Hogan argues that over the longer term, the top-down subsidy approach toward stimulating development of certain resources will diminish because the cost of the subsidies and mandates will be too great or renewable energy costs will decline to a point where the resources are fully economic without them, causing the subsidies to naturally decay and disappear.

“The good news is competitive wholesale markets have an excellent track record,” Matthew Cordaro, former utility CEO and power market expert, said in an email. “Studies have consistently found that they drive down prices and ensure ample power, in both the short and long term, while helping ensure grid reliability,” Cordaro said.

“The markets, though, are facing escalating interference from policy makers. In New York, New Jersey and Massachusetts, for example, this includes recent mandates to have large amounts of offshore wind power. Increasingly, policy makers do not only want to set carbon reduction emission levels 10 to 20 years out, they want to specify how those reductions will be attained. This distorts, and can even paralyze, markets,” Cordaro said.

Carbon price

A major policy wild card that could alleviate some of the market irritation driven by subsidized generation is pricing carbon dioxide emissions into the wholesale power markets. This would provide the price signals needed to incentivize construction of lower emission resources – a major state policy goal – while making it more expensive to operate higher emitting resources.

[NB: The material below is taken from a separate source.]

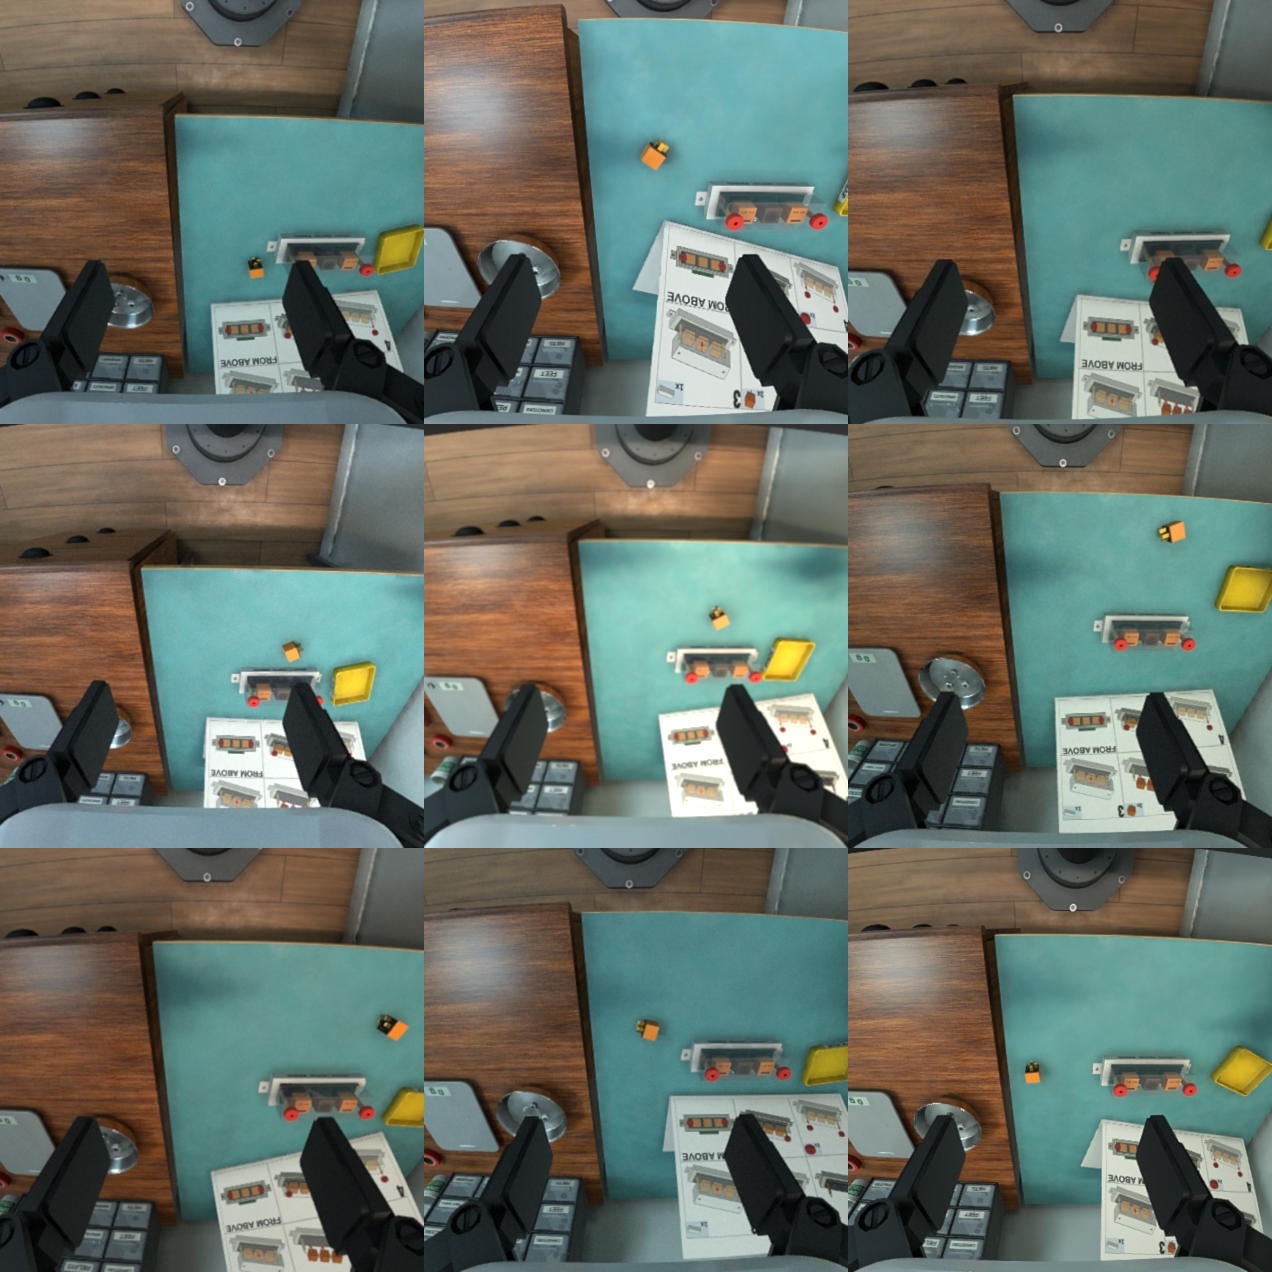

The New York Independent System Operator is furthest along among the regional ISOs on such an initiative, but as a single-state grid operator there are fewer stakeholders who need to agree on the approach.

“New York has attempted to address the issue more systematically with the application of a carbon price beginning in 2021-2022, but still has ambitious renewable energy mandates that will likely be met with out-of-market state procurements,” Kemmerer said. The state is supporting the development of 9 GW of offshore wind power by 2035.

“The implementation of something like a carbon price in PJM could aid in abating the detrimental effects of out-of-market payments to wholesale power markets, but the likelihood of accomplishing such a feat across the entirety of PJM’s footprint seems unlikely, at least in the near future,” he added.

While New York’s approach of seeking to utilize carbon pricing in dispatch “has merit,” LEI’s Goulding said, it remains to be seen whether it or any other ISO will be able to proceed with implementation.

ISOs are going to continue to struggle to adapt market designs to politically driven mandates, he said.

“Regrettably, over the next decade we are likely to see greater state-level interventions to procure more costly, unneeded generation which fails to meet environmental or reliability goals in a sensible, least cost fashion. This will make finances more precarious for the existing generators who are required to balance the system, leading to a vicious cycle of subsidies begetting more requests for subsidies,” Goulding said.